For First Time, Academy Honors A Native American Actor With Oscar

For the first time in its history, the Academy of Motion Picture Arts and Sciences has honored a Native American actor with the Oscar award.

In what is seen as the Academy’s attempt to embrace diversity, it announced that Cherokee-American actor Wes Studi has been selected for the honorary award for career achievement.

He is one of three veteran film personalities to receive honorary prizes at the annual Governors Awards ceremony on October 27, along with filmmakers David Lynch and Lina Wertmuller.

The Jean Hersholt Humanitarian Award will be presented to actress Geena Davis.

The Governors Awards recognizes individuals who have devoted themselves to a lifetime of artistic accomplishment and brought outstanding contributions to our industry, and beyond, said Academy President John Bailey.

Studi, 71, has been recognized nearly half a century after Marlon Brando declined his Oscar for The Godfather in protest against Hollywood’s treatment of Native Americans.

“I am deeply honored and humbled.
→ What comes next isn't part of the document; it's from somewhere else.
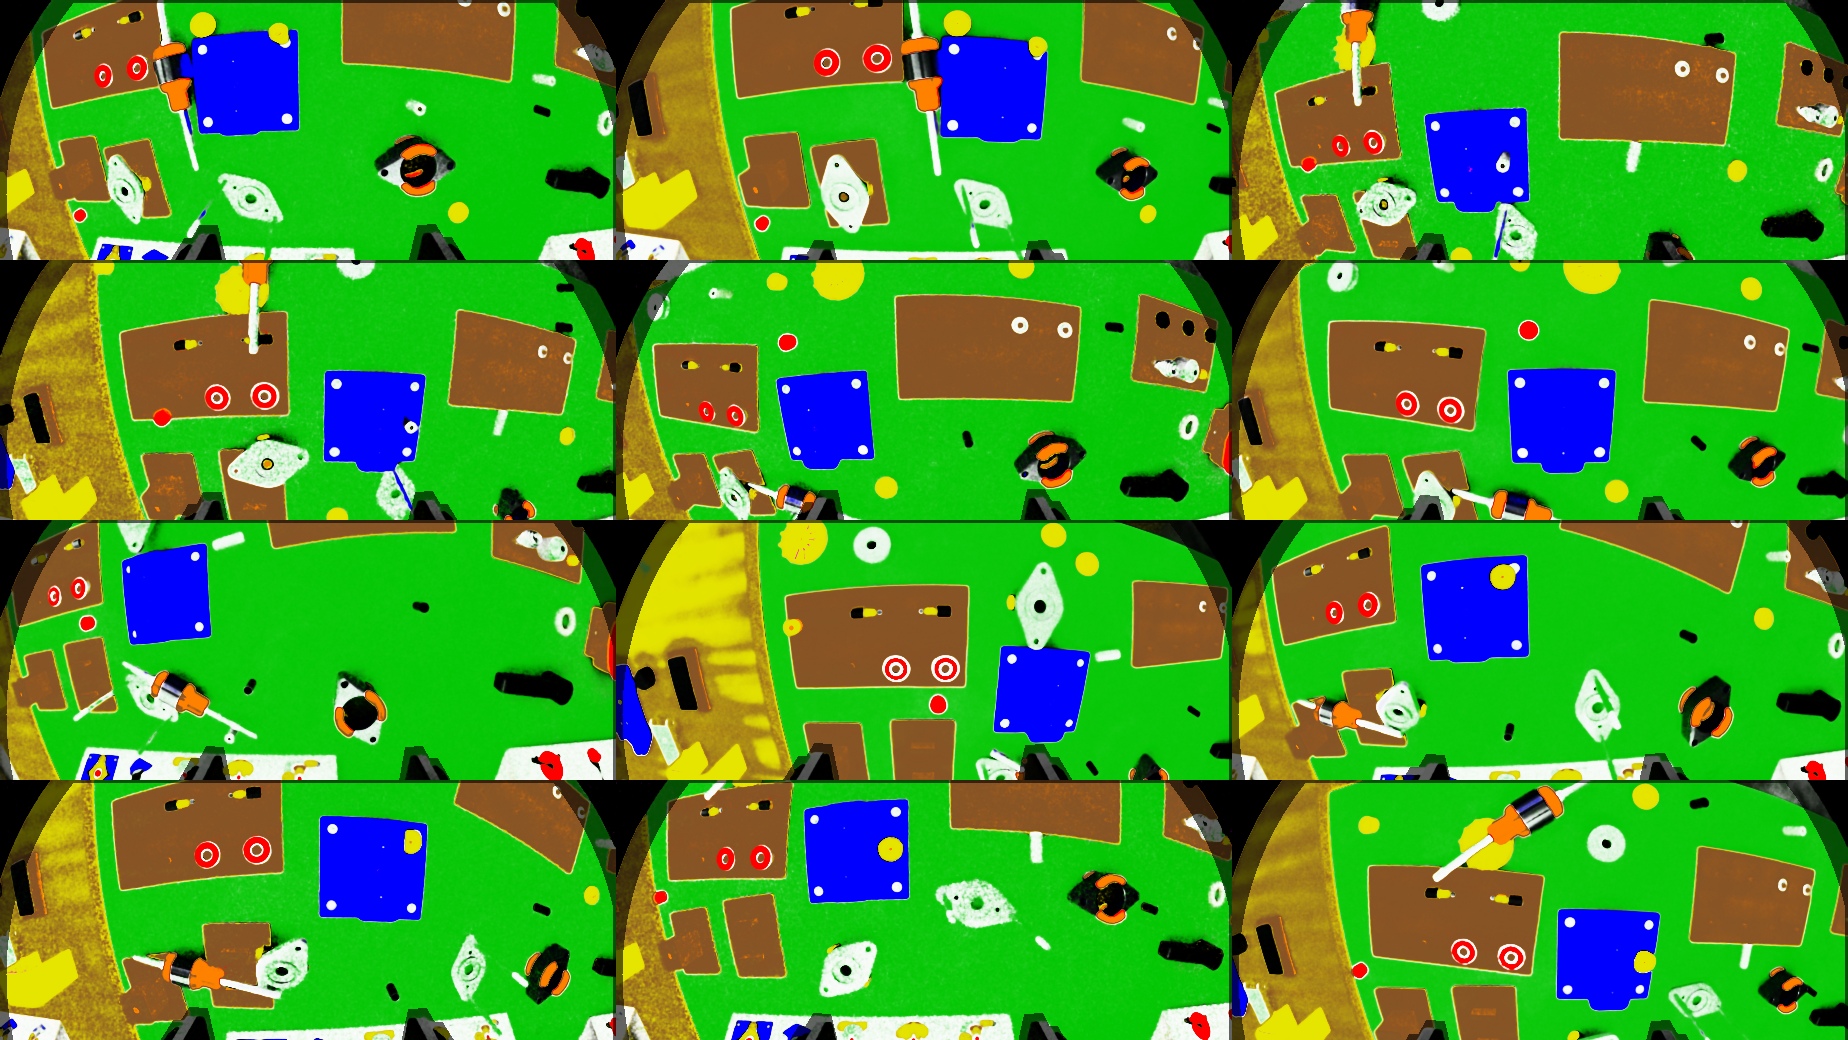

I finally get to say “I’d like to thank the Academy,” an elated Studi responded to the news on Twitter.

Wes Studi, who has appeared in more than 30 films portraying strong Native American characters with poignancy and authenticity, is best known for his roles in “Dances with Wolves” and “The Last of the Mohicans”.

Born and raised in Nofire Hollow, Oklahoma, Studi became deeply involved with Native American politics and activism after a tour of military service in Vietnam.

Lynch, 73, is a filmmaker, musician and artist. “The Elephant Man”, directed by him, received eight Oscar® nominations.

A director known for focusing on political social issues, Wertmüller became the first woman to receive an Academy Award nomination for Directing for her film, “Seven Beauties.”

Davis, who won an Oscar for her supporting performance in “The Accidental Tourist” (1988), has been a passionate advocate for gender equality in media.